Kmagrill said:
...The coverage is, theoretically, identical between the two. In practice, the higher HAAT can actually be more effective in some situations, particularly where the area to be served is relatively vast and the structure density is low.
The ERP of an FM station whose antenna radiation center exceeds the HAAT permitted for their Class must be reduced so that the distance to its 60 dB(µV/m) field intensity is the same as produced by a station using the maximum power for that class from the maximum HAAT defined for that Class and power.
But there are differences in the signal levels of the two installations.
The link below leads to a graphic showing that the signal strength from the system with reduced ERP is not quite as high from the antenna site out to about 5 miles (in this case) as one with full ERP. This can be an issue for building penetration where the antenna site is in the center of a major city.
But the mitigation for that is that an FM station with reduced ERP, and suitable radiation patterns in the vertical plane will produce less multipath distortion in analog FM receivers in that zone than a full-power station located away from the city center.

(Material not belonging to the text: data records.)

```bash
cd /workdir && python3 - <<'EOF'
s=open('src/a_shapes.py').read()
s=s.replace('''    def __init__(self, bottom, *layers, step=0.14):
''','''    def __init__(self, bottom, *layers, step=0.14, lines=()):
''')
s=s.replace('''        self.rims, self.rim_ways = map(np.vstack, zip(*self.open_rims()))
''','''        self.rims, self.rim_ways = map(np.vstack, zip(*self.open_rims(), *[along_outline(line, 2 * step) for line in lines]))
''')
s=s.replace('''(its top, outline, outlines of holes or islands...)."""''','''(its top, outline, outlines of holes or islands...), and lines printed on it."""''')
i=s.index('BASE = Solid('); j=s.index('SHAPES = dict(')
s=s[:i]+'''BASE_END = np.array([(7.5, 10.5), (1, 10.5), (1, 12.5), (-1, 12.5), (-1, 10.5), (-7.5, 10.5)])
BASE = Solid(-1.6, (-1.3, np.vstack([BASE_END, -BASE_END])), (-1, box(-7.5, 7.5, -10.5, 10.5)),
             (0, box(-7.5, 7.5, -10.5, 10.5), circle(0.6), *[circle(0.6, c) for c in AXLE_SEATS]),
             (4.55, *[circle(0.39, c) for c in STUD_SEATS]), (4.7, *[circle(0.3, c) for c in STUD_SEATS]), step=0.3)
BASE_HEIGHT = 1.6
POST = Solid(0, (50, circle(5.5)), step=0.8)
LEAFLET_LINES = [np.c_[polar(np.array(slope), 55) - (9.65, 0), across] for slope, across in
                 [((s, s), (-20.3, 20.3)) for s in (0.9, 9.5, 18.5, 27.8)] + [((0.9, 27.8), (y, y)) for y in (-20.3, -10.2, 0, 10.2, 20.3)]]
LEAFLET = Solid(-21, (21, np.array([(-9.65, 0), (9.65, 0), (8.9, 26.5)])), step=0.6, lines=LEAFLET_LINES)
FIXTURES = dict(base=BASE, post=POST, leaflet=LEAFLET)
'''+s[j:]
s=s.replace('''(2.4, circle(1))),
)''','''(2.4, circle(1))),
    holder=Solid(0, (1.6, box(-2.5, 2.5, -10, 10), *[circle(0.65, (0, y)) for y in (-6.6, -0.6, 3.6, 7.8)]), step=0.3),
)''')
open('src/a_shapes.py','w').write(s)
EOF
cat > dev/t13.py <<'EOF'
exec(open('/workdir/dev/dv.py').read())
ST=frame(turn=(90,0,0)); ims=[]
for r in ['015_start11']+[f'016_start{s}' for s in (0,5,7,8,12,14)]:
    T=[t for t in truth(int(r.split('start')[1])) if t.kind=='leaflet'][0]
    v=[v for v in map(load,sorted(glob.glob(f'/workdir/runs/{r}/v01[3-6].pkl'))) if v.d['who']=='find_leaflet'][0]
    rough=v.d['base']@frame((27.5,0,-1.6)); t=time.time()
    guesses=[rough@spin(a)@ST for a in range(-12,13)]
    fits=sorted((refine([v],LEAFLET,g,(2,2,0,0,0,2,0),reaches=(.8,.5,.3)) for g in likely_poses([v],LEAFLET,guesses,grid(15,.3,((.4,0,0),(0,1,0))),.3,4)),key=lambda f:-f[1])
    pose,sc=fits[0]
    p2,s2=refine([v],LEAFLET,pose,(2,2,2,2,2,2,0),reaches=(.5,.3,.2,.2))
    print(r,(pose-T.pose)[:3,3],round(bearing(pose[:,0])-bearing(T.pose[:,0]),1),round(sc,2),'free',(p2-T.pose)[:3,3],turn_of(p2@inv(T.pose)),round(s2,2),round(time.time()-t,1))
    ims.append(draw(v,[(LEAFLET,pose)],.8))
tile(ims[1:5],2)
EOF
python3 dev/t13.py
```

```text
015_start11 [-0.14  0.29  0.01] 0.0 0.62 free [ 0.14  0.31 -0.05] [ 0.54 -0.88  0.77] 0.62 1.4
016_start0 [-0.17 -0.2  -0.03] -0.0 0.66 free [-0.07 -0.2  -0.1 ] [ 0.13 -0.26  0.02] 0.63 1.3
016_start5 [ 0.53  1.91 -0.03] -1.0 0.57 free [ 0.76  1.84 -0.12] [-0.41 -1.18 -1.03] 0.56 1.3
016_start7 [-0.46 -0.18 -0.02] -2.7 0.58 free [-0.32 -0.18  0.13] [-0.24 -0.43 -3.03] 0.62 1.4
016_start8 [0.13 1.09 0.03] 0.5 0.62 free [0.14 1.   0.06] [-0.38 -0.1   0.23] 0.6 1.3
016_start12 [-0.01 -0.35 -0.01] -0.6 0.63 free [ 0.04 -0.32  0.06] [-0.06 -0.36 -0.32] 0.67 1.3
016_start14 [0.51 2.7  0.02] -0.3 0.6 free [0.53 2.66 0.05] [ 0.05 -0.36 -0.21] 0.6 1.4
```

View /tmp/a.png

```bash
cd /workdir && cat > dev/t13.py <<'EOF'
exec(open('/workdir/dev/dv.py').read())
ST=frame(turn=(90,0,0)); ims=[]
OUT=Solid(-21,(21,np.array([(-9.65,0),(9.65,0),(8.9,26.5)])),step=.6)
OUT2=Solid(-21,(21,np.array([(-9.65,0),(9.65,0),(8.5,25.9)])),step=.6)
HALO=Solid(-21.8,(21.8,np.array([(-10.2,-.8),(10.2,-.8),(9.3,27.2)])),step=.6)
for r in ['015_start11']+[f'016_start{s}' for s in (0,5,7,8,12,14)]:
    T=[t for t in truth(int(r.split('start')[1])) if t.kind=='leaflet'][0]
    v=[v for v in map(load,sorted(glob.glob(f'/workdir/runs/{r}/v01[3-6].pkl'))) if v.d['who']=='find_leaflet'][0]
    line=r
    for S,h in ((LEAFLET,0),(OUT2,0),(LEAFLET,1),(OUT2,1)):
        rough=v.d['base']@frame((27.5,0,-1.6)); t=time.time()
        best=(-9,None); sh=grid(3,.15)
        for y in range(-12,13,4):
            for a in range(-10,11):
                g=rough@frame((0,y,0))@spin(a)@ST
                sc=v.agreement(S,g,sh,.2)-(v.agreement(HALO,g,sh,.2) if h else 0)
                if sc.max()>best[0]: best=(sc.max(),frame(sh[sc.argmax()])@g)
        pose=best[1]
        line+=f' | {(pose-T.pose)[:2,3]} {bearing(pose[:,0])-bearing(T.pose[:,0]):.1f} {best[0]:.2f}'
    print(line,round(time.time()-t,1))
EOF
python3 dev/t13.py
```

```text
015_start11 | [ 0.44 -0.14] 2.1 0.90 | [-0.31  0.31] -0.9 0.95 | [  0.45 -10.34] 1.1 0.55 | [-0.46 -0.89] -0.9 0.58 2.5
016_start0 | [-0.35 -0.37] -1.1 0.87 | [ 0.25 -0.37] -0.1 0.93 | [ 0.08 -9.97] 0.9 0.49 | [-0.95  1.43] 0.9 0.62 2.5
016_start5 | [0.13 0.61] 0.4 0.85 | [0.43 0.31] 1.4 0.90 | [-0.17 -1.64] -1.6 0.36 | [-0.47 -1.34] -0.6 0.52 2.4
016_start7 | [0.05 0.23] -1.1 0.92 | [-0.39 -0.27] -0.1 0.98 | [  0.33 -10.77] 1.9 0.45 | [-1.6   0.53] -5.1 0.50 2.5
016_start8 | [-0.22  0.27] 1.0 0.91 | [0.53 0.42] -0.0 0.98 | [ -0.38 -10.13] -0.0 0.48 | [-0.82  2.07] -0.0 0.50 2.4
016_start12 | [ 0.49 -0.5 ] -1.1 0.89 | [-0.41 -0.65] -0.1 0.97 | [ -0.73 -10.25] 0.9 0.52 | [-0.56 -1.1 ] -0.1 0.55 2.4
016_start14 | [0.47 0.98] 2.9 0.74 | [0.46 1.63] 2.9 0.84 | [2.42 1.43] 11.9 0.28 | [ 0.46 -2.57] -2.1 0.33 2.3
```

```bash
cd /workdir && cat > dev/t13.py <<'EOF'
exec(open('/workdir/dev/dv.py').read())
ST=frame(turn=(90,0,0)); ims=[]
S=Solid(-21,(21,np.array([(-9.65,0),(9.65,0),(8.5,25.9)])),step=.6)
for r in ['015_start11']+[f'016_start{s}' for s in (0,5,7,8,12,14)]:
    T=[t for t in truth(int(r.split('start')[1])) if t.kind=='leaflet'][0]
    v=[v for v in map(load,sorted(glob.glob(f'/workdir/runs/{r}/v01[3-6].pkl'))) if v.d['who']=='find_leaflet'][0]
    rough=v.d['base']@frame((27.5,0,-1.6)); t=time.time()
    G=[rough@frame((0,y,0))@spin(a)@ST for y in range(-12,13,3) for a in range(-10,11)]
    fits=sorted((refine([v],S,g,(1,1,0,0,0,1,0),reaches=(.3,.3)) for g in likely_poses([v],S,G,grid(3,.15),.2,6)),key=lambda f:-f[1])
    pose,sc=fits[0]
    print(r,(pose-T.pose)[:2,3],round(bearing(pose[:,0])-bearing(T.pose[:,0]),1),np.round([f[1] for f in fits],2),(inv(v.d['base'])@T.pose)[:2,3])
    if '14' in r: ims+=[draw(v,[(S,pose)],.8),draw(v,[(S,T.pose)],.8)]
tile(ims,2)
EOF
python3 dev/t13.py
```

This was the case for the FMs on Sears (Willis) Tower in Chicago, who all use single-bay Harris CBR antennas having no nulls in their elevation patterns except at +/- 90 degrees.
In the graphic it can be seen that the close-in field of the 6-bay antenna is starting to drop at 1 mile, and between the antenna site and 1 mile it would contain 5 nulls, or zones where signals would be very low, and susceptible to multipath interference.